Moderator: Julien Gorbach, Hawaii-Manoa
Panelists:
Joseph Makkos, Nola DNA
Katherine Good, Miami
Joe Saltzman, Southern California
Kristin Gustafson, Washington-Bothell
Kevin Lerner, Marist College
History of Video Gaming: Moral Panics and News Controversy in the Storytelling Medium
Cosponsored with the Communication Technologies Division
This panel takes up the history of video gaming. Video gaming has been a “lightning rod” in American public discourse. The gamer themselves has been consistently co-created not only by the gaming community, but by outside actors such as gaming journalists and politicians. Given gaming’s position as the center of recurrent debate, this topic necessitates further elaboration. This panel seeks to unpack the two sides of the history of gaming: how gaming serves as a medium for the transmission of history as well as how the history of gaming has been narrated, in particular on topics such as technology, gender, and violence.
Moderator: Laine Nooney, New York University
Panelists:
Teresa Lynch, Ohio State University
Will Mari, Louisiana State University
Gregory Perreault, Appalachian State University
Dmitri Williams, University of Southern California
Flashpoint in History: How Image Shapes Historical Understanding
Cosponsored with the Visual Communication Division
This panel will examine the role of images in explaining historical events and memory. The discussion will include work focusing on major events in history and how those images become reused as “flashpoints” to understand historical moments in contemporary culture.

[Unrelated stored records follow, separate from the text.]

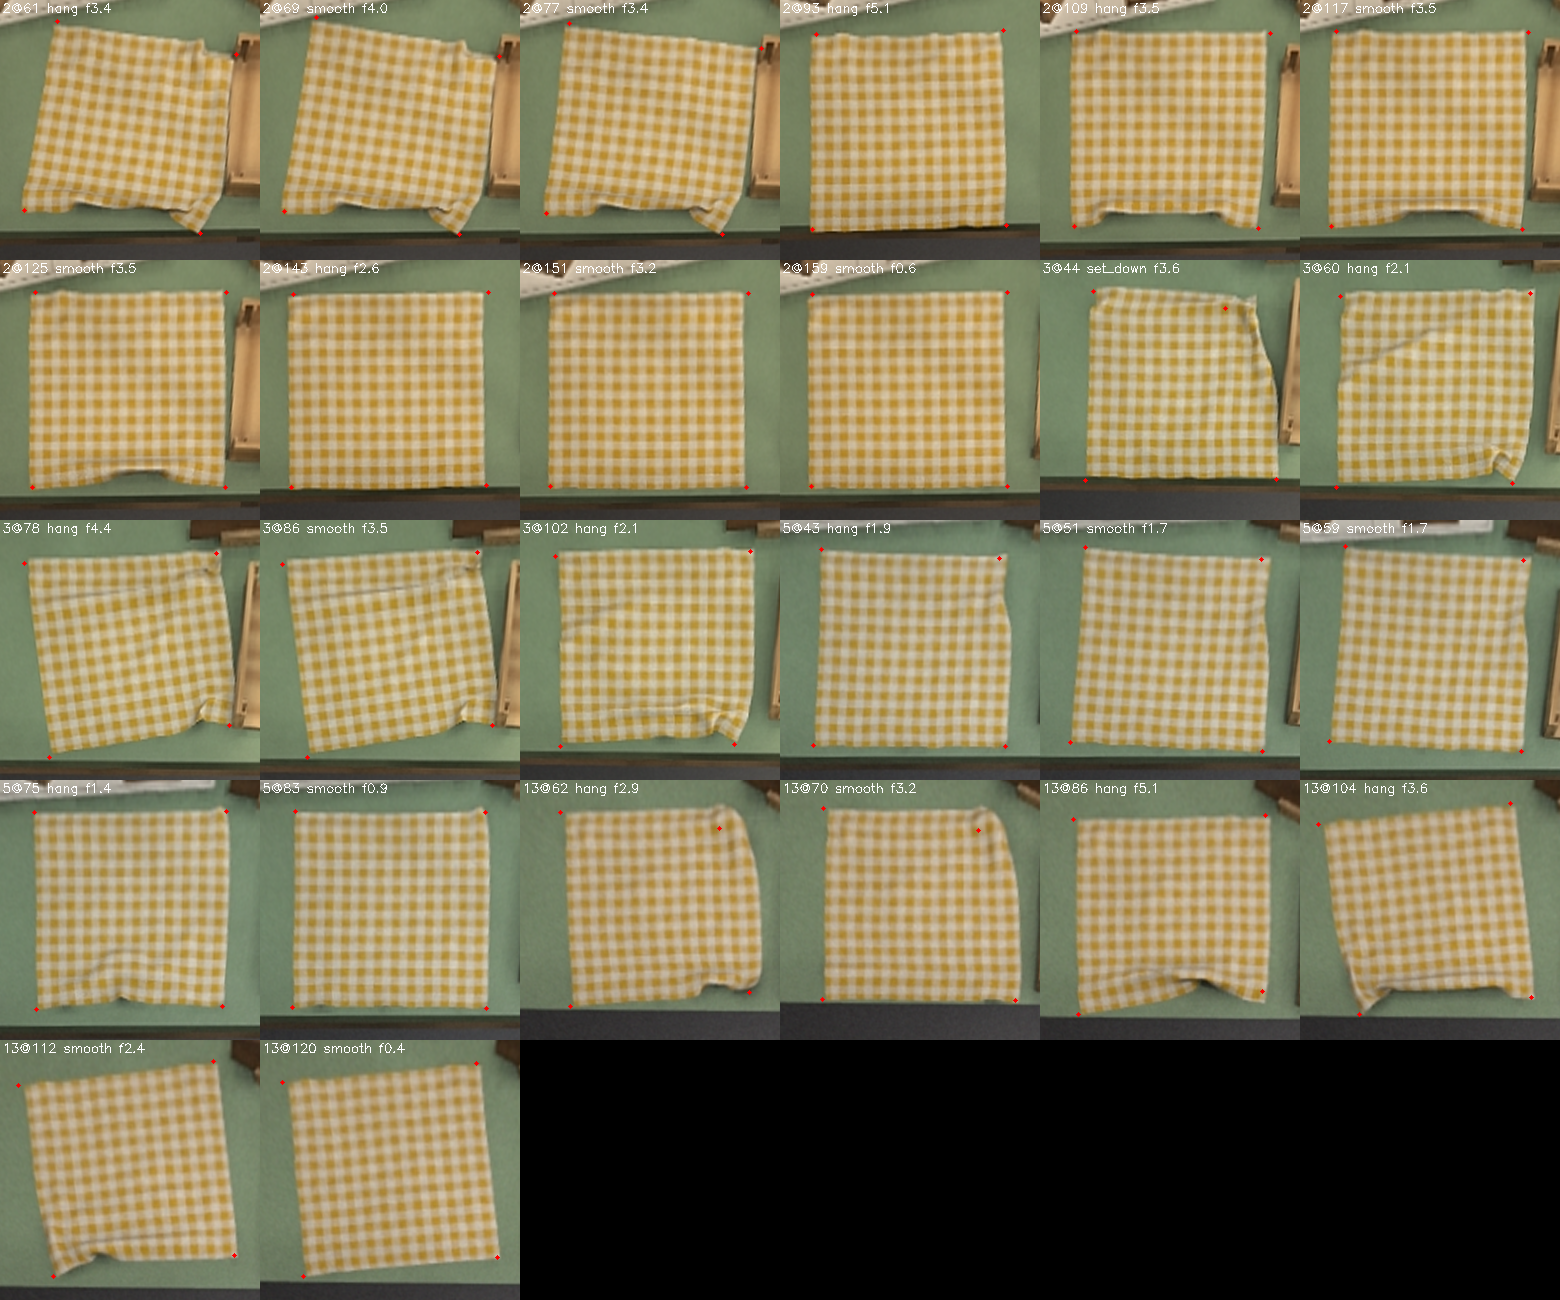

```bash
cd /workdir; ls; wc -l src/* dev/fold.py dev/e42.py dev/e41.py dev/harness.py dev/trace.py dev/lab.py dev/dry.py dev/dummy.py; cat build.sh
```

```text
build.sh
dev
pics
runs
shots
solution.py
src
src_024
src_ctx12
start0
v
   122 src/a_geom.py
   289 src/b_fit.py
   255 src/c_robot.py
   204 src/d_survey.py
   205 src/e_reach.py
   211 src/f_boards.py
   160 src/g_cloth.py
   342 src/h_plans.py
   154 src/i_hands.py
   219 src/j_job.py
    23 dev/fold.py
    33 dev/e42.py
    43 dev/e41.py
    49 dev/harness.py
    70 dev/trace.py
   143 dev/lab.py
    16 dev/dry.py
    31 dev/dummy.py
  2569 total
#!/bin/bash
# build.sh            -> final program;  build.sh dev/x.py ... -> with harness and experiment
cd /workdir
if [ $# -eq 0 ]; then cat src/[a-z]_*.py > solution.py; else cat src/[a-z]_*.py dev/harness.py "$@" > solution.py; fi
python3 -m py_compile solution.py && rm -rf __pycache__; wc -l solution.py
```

Moderator: To be determined, from Visual Communication
Panelists:
Jinx Broussard, Louisiana State University
Vanessa Murphree, University of Southern Mississippi
Two other panelists from Visual Communication
In addition to the above, we will continue our Broussard Teaching Awards, “Transformative Teaching of Media and Journalism History” panel, with the winners of our teaching-ideas contest (more info on that will be out later in the academic year), and to be moderated by Amber Roessner, University of Tennessee Knoxville.